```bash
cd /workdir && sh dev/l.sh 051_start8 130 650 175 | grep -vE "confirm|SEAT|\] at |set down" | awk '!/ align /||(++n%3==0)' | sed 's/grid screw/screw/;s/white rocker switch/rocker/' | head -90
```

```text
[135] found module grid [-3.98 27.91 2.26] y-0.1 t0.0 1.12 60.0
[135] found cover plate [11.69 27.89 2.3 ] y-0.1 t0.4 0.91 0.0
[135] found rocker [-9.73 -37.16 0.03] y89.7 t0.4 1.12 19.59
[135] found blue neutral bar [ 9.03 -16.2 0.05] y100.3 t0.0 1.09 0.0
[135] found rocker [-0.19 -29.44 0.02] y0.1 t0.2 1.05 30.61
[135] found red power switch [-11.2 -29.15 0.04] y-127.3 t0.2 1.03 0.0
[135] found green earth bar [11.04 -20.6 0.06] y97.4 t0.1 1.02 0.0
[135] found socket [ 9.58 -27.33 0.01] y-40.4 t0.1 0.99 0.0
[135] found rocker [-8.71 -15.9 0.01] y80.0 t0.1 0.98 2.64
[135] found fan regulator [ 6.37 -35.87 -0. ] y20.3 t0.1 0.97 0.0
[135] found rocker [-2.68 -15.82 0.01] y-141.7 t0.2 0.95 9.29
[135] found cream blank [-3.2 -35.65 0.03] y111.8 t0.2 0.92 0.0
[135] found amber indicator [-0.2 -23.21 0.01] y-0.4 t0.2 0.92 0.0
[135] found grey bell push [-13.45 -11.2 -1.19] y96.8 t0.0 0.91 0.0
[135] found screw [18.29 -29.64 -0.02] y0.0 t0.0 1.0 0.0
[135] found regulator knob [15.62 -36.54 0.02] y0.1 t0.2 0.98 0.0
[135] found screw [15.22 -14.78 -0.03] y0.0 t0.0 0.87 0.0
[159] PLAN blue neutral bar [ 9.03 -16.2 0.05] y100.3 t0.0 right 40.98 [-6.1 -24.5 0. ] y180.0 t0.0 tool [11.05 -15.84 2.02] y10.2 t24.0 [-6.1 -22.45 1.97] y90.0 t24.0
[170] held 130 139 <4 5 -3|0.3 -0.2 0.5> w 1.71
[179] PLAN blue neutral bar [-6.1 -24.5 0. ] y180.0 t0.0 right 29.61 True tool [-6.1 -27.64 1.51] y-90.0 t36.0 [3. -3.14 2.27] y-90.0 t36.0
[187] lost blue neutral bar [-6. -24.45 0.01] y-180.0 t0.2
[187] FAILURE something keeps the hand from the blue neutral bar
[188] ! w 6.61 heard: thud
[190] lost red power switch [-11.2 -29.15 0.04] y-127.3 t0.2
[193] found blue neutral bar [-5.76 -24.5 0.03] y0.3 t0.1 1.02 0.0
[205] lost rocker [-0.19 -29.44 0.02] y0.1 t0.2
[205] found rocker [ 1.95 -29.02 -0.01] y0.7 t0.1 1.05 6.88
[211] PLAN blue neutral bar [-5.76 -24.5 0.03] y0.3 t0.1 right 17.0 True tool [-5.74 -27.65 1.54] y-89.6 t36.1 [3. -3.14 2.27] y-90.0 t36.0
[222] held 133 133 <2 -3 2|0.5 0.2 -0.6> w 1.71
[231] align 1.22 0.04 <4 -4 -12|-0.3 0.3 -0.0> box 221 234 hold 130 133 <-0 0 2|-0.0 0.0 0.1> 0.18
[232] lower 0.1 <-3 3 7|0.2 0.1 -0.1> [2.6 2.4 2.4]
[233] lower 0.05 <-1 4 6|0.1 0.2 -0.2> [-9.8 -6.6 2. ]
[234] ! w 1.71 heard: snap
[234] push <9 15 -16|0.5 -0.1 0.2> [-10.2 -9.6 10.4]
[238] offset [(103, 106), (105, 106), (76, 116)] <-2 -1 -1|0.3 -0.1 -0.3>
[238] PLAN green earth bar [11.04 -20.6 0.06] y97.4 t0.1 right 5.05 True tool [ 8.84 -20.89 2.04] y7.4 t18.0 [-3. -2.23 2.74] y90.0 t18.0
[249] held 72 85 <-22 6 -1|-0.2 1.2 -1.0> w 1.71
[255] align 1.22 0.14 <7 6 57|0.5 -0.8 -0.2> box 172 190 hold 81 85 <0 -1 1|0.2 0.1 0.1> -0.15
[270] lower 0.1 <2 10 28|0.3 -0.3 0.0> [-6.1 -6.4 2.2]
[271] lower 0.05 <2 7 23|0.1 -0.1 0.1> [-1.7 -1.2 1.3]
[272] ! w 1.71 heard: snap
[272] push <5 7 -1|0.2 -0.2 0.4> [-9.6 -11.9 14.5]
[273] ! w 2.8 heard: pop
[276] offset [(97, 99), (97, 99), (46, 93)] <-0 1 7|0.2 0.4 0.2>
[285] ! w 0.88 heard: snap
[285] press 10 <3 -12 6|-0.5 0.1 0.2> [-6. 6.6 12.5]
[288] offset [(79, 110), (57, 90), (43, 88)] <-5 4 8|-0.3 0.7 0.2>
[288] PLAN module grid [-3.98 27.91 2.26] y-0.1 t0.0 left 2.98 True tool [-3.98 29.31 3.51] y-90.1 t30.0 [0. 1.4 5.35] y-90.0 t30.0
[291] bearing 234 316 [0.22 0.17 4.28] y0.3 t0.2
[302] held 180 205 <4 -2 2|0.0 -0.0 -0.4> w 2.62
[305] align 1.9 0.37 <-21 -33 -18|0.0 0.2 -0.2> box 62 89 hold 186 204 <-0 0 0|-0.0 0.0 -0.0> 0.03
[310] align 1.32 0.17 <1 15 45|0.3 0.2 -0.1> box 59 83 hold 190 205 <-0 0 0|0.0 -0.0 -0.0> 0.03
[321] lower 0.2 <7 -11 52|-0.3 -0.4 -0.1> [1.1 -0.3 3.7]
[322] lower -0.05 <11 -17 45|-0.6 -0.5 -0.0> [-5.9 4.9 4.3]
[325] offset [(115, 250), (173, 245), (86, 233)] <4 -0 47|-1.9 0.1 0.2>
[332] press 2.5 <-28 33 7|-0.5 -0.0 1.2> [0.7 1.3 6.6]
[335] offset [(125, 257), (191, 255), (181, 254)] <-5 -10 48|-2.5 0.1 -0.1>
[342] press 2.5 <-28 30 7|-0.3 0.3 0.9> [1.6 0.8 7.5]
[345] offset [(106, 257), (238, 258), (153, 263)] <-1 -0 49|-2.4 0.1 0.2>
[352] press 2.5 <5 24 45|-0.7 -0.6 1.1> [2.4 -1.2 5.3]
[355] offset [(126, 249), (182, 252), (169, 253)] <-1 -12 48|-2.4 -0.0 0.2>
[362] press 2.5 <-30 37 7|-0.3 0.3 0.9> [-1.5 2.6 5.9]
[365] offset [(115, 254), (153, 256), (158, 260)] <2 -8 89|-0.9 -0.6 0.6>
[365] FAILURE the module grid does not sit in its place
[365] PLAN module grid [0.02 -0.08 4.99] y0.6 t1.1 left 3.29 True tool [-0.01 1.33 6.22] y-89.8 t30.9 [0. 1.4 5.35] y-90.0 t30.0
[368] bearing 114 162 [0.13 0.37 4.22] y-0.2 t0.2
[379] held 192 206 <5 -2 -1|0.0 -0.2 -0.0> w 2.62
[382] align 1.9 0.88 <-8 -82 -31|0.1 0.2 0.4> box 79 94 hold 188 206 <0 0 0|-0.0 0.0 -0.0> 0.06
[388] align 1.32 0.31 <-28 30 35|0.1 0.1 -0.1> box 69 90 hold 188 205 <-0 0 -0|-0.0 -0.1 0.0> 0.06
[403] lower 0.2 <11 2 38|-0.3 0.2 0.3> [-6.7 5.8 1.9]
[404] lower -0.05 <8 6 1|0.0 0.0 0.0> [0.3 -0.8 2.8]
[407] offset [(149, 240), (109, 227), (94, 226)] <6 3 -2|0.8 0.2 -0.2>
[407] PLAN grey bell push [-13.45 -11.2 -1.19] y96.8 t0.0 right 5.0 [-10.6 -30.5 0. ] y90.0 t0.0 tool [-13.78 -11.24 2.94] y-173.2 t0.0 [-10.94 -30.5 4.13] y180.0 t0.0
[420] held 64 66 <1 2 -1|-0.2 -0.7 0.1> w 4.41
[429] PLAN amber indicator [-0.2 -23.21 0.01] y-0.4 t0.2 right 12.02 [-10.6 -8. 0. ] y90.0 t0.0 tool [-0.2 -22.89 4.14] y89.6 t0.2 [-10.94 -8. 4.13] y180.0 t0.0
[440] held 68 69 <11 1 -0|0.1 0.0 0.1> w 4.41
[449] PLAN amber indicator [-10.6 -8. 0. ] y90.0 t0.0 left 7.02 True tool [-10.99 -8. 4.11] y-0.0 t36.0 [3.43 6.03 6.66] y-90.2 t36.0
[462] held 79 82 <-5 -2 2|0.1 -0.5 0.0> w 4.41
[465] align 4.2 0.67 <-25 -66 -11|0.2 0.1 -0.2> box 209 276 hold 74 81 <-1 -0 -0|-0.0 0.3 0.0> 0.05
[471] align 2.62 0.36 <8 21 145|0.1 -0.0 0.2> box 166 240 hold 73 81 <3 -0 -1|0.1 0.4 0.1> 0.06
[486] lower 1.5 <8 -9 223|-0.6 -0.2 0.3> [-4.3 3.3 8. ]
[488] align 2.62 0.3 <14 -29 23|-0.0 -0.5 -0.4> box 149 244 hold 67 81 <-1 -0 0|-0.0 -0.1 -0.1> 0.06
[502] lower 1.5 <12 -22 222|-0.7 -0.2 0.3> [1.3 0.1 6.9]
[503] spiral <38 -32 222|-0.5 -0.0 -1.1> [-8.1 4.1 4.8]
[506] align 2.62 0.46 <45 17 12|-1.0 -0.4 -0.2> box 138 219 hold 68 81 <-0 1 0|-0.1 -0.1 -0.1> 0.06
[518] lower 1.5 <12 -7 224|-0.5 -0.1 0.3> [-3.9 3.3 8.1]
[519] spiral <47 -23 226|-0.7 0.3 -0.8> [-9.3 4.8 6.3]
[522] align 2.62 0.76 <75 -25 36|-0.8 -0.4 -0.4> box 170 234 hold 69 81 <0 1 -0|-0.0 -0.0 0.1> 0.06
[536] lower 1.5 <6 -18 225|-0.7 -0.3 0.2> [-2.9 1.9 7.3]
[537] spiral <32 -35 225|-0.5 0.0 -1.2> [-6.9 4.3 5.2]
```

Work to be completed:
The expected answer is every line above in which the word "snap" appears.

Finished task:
[234] ! w 1.71 heard: snap
[272] ! w 1.71 heard: snap
[285] ! w 0.88 heard: snap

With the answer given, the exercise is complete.